Trust and Effective Empowerment in Virtual Leadership

By Giuseppe Cozzo

Can be this the end of the micromanagement?

When I wrote the article "Distant but United" we were in an absolute emergency phase and in the midst of the Covid-19 pandemic. In that article, I emphasised the importance of an empathetic approach for leaders called on to manage teams whose members are physically distant from each other. Empathetic management of collaborators could facilitate the aggregation, cohesiveness and continuity of work among team members who, even if distant, could feel together. For some time now, however, the emergency phase seems to have (thankfully) ended, to make room for a new phase of consolidation where some behaviours seem to have settled down, becoming part of a new routine.

The remote work, and in general organisational models with "agile" and flat structures, where managers are called to remotely manage teams with different cultures and specifications, are very frequent in multinational and international companies. To exercise effective and yet remote leadership therefore becomes essential to ensure the survival and success of organisations. Here, the effective use of delegation is an increasingly important part of being a good manager.

The Ideal Virtual Leader

In a study from 2014, by Mercuri Urval and Ingolstadt Business Schools, 520 C-level respondents from 18 countries, described the ideal "Virtual Leader" as a proactive communicator who can establish contact easily, acts and independently decides, shows a high level of flexibility while s/he delegates and plans ahead effectively.

Problems to exercise an effective delegation

It is difficult, however, for a manager to be able to exercise delegation effectively if s/he has no self-confidence and doesn’t trust him/herself and others.

From this point of view, the data that emerges from a study carried out by Sharon K. Parker, Caroline Knight and Anita Keller started in 2020 and published by Harvard Business Review are not positive. The study involved more than 1200 people working remotely in 24 different countries in different sectors, from manufacturing and science to real estate, education and financial services. This analysis makes it clear the mistrust the respondents have on the practice of remote work, its effectiveness and productivity (38% of the managers agree that remote workers usually perform worse than those working in the office; 22% are unsure) and on the ability of their employees to work remotely.

Nearly a third (29%) of the respondents wondered whether their employees had the knowledge they needed to do their job, and more than a quarter (27%) agreed that employees lacked essential skills.

Here is the figure that, in my opinion, is the most relevant:

  • as many as 40% of the 215 supervisors and managers covered by the study expressed low confidence in their ability to manage workers remotely
  • and 23% of the managers said they could not agree with the statement "I’m confident that I can manage a team of remote workers", whereas another 16% said they were not sure they had this capacity.

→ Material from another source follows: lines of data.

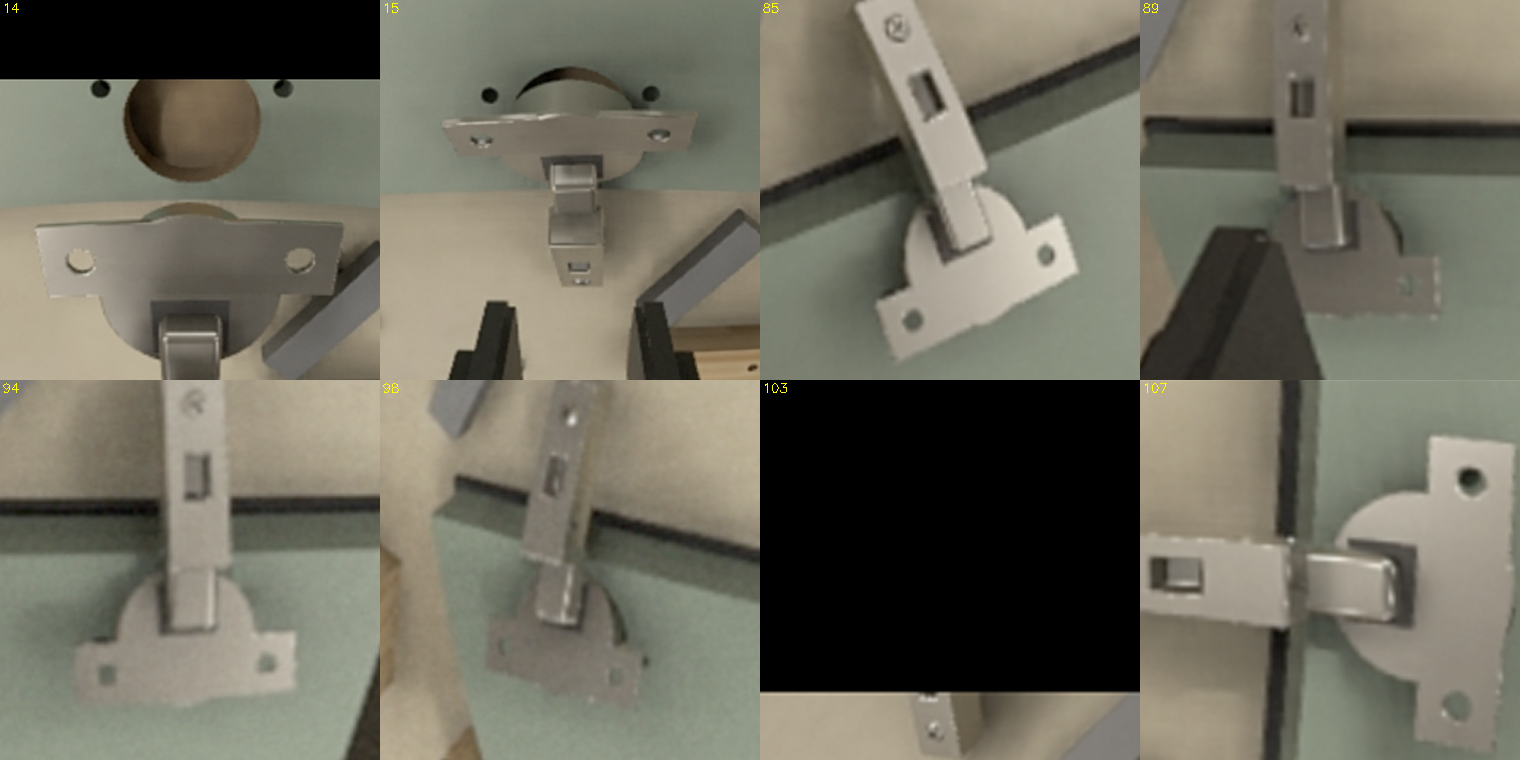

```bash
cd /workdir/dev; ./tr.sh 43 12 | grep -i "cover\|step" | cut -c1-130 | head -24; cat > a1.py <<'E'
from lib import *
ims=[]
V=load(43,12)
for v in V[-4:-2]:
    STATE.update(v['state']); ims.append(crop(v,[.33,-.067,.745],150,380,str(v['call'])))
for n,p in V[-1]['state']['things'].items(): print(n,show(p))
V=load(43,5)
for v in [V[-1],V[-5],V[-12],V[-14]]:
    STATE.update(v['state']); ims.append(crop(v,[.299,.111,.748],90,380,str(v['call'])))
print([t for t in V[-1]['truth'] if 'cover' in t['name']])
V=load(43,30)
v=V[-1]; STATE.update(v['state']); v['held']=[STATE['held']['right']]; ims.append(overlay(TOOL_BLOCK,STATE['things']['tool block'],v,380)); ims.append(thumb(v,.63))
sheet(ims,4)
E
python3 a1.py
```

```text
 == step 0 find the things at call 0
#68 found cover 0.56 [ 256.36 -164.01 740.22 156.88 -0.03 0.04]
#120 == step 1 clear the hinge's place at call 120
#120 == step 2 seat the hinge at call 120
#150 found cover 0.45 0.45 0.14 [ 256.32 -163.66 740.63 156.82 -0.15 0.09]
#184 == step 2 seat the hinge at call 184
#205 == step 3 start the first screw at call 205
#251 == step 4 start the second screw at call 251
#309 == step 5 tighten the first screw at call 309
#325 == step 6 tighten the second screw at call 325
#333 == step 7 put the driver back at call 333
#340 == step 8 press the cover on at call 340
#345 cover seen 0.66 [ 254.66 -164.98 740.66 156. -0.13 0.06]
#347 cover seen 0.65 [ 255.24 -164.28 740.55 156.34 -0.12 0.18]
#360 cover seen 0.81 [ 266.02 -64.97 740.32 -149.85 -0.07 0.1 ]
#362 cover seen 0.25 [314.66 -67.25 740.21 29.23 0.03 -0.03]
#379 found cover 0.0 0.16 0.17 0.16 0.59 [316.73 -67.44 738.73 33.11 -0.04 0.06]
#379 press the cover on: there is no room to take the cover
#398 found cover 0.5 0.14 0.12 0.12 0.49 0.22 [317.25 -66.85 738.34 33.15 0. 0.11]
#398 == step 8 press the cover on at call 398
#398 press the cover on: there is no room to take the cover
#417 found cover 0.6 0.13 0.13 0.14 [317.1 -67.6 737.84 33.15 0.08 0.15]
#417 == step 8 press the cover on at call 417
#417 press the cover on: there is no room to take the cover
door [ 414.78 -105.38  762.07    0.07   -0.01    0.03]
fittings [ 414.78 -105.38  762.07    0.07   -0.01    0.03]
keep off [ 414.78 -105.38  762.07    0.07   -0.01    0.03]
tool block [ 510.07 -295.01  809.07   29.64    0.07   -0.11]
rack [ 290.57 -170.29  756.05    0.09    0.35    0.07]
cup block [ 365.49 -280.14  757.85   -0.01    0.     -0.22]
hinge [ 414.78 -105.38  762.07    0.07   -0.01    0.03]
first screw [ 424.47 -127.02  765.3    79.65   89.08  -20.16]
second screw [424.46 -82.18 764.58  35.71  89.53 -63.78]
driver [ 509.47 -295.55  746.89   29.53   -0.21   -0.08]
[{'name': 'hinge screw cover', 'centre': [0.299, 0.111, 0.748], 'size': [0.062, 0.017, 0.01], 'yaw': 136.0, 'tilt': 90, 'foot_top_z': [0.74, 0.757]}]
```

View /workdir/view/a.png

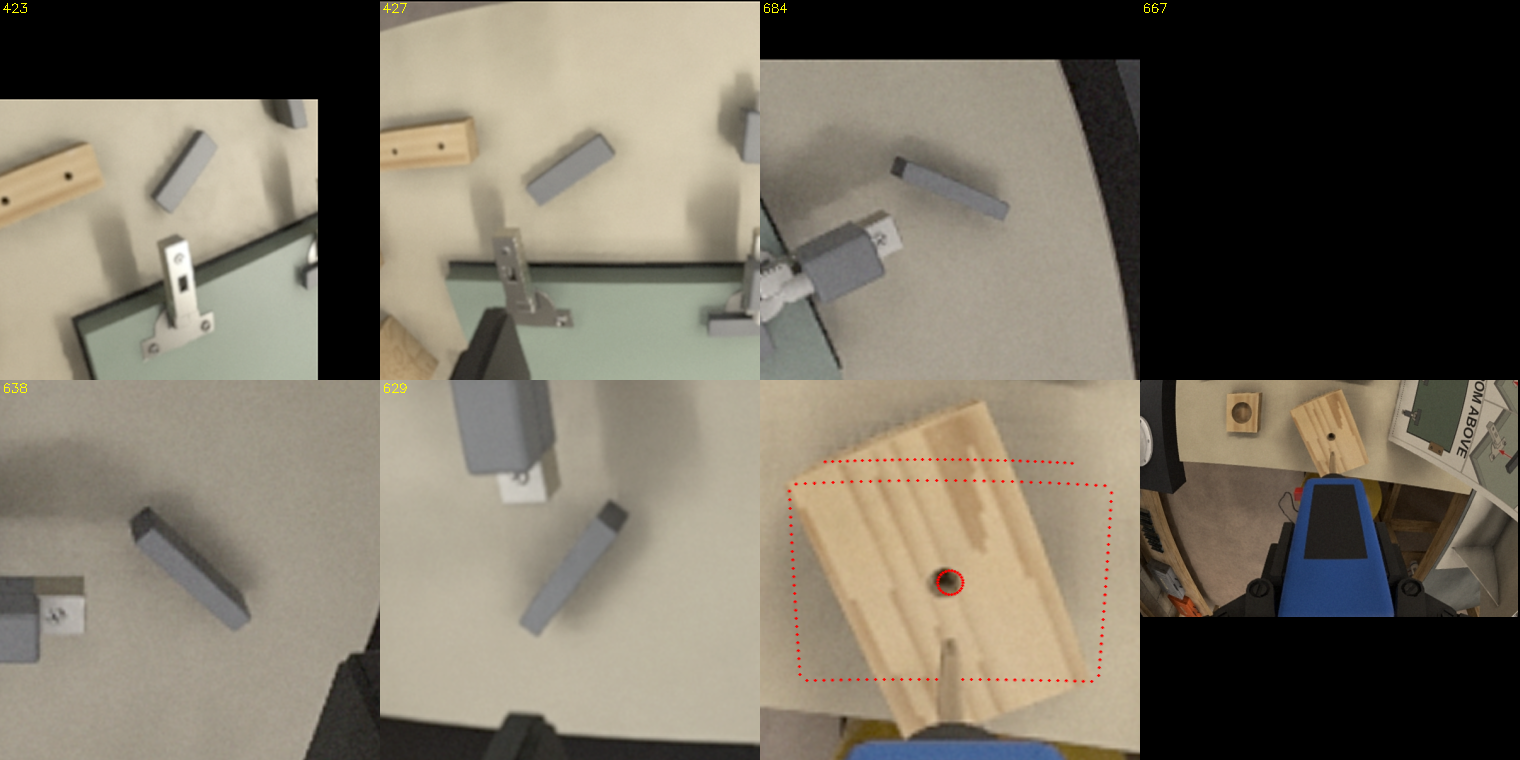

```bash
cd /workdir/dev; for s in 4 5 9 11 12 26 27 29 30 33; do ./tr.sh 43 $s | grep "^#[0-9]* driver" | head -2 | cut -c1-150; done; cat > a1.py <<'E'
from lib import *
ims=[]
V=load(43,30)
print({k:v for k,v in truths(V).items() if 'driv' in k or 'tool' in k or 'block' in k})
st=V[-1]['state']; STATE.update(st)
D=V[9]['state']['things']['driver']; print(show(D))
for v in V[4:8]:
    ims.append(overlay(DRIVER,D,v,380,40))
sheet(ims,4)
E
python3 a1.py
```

A vicious circle and the “always-on” mode

In such a situation, a vicious circle is often created when such distrust of one's own and the others’ abilities generates in the manager's behaviours oriented to hyper-control and micromanagement. You can understand that these behaviours are exactly the opposite of effective leadership and delegation and that they often have negative effects on the motivation of the employees generating frustration and a widespread sense of inadequacy.

In addition to this, the same study has revealed the tendency of the managers interviewed to expect that their employees are always available, in a kind of perennial “always on” mode, ending to upset their work-life balance. This trend has also been enhanced by the often improvised and schizophrenic use of new technologies, through which we are all perpetually connected. It is often forgotten that being continuously connected does not mean performing more effectively one's work.

It is well understood that in a macroeconomic scenario, like the one we are experiencing, it seems that companies declare that they are sensitive to virtual leadership issues. Already in 2014, they considered virtual leadership as an asset capable of developing a competitive advantage. On the other hand, however, they do not seem to have had quite the strength and the ability in these years to fully invest in the diffusion of a corporate culture aimed at fostering different models of leadership and at training their own managers, for example, in the effective use of delegation.  

A new culture is required: the importance of the right example, of the trust and of the right tools

The first way to facilitate this fertilisation is as always to provide an example from above. If today's managers have grown and have been trained with a management model aimed at hyper-control or micromanagement and if they associate these behaviours with being managers, how can they be able to manage effectively by delegating tasks and responsibilities and encouraging the empowerment of their resources? How will these people be able to train tomorrow's managers?

Probably part of this paradigm inherent in the traditionally meant role of the manager has gone and will quickly change. Companies should reflect on these and other aspects by taking care to effectively promote the expansion of a leadership model based on merit, transparency, results, continuing training and tools.

In the case of remote delegation as a lever for effective leadership, it is not enough to tell your managers that they must trust their collaborators to make sure that they actually trust them. It may be more useful to provide them with tools and techniques to assess what can be delegated to whom and how long, who can be empowered and who cannot. And all this comes from knowing one's own people, from communicating with them and listening to them in a constant but not toxic way, from knowing how to evaluate them and from exercising control in a careful and scrupulous way but without this becoming the main part of a manager’s job.